Sunday, June 1, 2014

Vegan Men Say What? Everything Is Better With Porcine Plasma

I wish I had a nickel for each time I have heard someone say “everything is better with bacon.”   Men especially seem to like their bacon in the morning.  But they have it all wrong.  What they should be saying is “everything is better with porcine plasma.”

Porcine plasma?  That was my first reaction too.  I’ve mentioned porcine plasma to several friends and family members and none had ever heard of it.  Neither had I until I was reading the Wall Street Journal about two months ago and I came across an article about how millions of young pigs have died in the U.S. in the past year due to a diarrhea virus.  Of course, the focus of the story was about how this will increase the price of pork for consumers. 


But the article also noted that “some researchers say that porcine plasma could be spreading the virus from adult pigs.”  I thought to myself, what the heck is porcine plasma?  So I decided to research porcine plasma and write this article.

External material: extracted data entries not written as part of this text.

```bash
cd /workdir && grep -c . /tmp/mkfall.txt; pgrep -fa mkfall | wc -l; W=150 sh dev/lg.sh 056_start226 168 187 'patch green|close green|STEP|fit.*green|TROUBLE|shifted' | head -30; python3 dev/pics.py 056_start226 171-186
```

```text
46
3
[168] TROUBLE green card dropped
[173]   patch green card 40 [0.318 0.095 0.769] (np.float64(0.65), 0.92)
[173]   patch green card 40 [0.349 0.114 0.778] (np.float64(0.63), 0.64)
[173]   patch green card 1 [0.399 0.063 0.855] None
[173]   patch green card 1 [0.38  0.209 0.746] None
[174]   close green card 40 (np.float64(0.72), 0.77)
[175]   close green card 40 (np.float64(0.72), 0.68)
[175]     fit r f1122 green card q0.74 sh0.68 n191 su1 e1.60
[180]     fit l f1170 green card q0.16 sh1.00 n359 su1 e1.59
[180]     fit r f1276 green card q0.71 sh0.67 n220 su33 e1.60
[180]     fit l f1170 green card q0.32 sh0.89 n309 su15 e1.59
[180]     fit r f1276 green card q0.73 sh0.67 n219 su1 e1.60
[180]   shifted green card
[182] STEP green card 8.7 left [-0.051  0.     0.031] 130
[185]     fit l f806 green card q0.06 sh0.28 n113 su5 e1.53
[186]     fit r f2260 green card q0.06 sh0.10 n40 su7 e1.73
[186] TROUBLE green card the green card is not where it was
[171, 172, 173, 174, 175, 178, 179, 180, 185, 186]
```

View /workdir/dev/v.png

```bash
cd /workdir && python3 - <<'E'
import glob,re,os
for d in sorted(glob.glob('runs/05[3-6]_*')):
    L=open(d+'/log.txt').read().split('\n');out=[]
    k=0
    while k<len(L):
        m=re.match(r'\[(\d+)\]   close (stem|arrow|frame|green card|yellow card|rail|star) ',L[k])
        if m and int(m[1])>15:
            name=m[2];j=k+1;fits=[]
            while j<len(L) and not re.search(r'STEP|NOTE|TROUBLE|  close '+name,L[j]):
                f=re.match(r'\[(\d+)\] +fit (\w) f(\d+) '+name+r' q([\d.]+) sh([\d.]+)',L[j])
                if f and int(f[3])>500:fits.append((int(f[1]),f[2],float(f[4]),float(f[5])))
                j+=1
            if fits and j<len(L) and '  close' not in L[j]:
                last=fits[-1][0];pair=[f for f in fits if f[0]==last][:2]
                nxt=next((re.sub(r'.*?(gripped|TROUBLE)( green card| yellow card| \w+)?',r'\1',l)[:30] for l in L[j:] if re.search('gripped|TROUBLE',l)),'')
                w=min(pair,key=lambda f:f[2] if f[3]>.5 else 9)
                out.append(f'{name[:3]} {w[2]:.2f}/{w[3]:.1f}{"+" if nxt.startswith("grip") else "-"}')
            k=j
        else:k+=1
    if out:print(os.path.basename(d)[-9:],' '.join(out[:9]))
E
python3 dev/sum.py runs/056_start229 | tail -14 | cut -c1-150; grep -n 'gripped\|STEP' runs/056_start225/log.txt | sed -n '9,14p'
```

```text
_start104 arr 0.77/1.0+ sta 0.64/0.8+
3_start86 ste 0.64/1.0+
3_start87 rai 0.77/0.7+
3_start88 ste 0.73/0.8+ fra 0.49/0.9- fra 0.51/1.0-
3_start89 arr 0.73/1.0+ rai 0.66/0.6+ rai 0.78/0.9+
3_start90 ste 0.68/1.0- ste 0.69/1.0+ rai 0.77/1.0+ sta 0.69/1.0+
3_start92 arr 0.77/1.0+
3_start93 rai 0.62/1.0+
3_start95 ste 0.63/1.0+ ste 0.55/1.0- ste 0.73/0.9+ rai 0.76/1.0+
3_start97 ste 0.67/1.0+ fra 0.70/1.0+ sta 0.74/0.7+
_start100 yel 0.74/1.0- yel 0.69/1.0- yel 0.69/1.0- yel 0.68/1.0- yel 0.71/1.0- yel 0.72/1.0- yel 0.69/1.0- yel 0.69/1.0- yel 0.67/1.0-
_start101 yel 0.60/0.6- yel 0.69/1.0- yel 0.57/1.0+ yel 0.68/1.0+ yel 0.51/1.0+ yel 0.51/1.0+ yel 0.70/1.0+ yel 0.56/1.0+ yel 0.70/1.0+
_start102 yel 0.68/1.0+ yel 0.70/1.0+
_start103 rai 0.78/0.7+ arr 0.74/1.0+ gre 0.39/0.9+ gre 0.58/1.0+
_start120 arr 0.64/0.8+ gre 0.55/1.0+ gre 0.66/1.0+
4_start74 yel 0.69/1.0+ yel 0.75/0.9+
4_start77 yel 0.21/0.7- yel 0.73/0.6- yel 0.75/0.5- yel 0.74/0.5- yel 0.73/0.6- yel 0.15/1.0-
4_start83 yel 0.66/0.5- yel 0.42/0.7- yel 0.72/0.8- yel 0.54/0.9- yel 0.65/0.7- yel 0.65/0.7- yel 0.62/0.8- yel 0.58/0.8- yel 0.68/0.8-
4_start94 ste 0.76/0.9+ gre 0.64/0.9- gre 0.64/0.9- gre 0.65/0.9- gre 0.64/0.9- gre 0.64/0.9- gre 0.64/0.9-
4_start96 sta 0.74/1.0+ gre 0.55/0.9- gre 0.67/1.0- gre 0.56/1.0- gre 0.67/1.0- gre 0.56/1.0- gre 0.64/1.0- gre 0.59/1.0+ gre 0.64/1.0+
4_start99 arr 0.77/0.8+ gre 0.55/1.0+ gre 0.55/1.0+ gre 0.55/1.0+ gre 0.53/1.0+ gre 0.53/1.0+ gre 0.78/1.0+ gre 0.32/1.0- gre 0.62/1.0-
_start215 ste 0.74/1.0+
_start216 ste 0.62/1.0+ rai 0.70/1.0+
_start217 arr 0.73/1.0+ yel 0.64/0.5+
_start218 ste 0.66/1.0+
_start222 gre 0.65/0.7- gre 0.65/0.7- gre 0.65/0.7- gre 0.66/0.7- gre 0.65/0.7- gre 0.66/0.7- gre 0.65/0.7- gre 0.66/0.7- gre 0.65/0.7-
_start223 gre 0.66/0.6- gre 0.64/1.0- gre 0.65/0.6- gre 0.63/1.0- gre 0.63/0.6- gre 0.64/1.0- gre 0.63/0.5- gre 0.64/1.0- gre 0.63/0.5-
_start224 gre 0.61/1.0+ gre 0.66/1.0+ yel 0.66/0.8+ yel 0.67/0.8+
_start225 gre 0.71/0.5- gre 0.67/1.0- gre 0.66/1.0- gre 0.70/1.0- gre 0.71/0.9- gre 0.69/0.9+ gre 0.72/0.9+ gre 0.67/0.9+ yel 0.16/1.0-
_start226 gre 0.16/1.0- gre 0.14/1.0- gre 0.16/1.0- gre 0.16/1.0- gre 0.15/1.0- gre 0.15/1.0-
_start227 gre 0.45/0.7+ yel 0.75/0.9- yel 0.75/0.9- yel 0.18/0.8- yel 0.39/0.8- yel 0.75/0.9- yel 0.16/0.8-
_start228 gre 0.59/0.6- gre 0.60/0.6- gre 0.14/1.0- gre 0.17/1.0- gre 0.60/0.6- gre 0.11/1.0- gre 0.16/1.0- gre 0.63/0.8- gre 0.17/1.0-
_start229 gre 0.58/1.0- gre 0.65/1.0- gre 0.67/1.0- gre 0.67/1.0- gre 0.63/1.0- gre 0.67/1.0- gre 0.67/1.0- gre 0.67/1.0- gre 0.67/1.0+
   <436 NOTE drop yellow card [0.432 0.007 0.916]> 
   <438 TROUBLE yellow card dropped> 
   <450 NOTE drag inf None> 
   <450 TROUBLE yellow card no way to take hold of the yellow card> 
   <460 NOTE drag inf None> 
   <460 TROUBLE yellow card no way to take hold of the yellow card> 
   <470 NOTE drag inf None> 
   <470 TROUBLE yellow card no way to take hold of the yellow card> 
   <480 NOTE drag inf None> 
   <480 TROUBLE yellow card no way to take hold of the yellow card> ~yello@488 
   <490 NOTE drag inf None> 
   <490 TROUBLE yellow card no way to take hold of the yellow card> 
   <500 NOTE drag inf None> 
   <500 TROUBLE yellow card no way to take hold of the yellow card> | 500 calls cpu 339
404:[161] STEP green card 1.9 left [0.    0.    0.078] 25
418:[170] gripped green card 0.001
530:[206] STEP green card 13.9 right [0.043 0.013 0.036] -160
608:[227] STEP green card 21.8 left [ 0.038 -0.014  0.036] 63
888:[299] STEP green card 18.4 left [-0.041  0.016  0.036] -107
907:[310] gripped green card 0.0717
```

Porcine plasma is an ingredient that has been a mainstay of piglet diets in the U.S. for the past 30 years.  Piglets are supposed to get their nutrition from their mothers.  But with factory farming it is more profitable to take the piglets from their mothers and feed them grain instead of their mother’s milk.  The piglets get fatter more quickly and therefore can be slaughtered more quickly.  The mothers can be impregnated again without the need to worry about them feeding their babies.  This translates into more profits.


However, the problem is that piglets are susceptible to disease when they don’t have the nutrition from their mother’s milk.  No worries, porcine plasma solves that problem.  Hog farms found that  porcine plasma provides antibodies to protect young pigs from disease.  But I still haven’t answered the question, what is porcine plasma?


As you might imagine, when pigs are slaughtered there is a lot of blood.  This blood is collected in troughs and then stored in chilled vats.  The plasma is then separated from the blood cells.  The plasma is made into a powder and then this powder is added to the grain that is fed to piglets.  That is porcine plasma.  It is the powdered blood of slaughtered pigs and it is fed to piglets. 


Let that sink in for a few moments.  Baby pigs are eating the blood of adult slaughtered pigs.  Perhaps the blood of an uncle or aunt. 


You might think I am making this up.  But if you have any doubt then simply Google “North American Spray Dried Blood and Plasma Protein Producers.”   It goes by NASDBPP for short.  That’s right, there is a trade organization for porcine plasma producers.  There are five producers in the U.S.—three in Iowa, one in Minnesota and one in Wisconsin.  It is big business.  The mission statement of the NASDBPP states it is “committed to producing safe, high-quality blood products for use in feeds for commercial livestock and companion animals.”  Companion animals?  Of course.  If porcine plasma is good enough for your breakfast bacon it certainly is good enough to feed to your dog or cat.  


But don’t worry.  Because blood products can carry mad cow disease, the FDA has banned the use of cow blood for feed.  But pig and horse blood is okay.  And by the way, it is not only fed to piglets, but also is put in feed for cattle and chickens.  That means that the calf that later became your hamburger and the baby chick that later became a nugget probably also ate porcine plasma.


So what is porcine plasma?  It is a by-product of slaughterhouse waste.  It is powdered blood that is collected from slaughtered animals.  It is fed to the animals that you eat. 


What do vegan men say?  We say that you are what you eat.  If you eat pork or beef or chicken, you are very likely eating porcine plasma.  So next time just order a PPLT sandwich – porcine plasma, lettuce and tomato.  Yum.   
  
*Doug Meier is an attorney that practices in Lakewood, Colorado and writes this monthly column, Vegan Men Say What?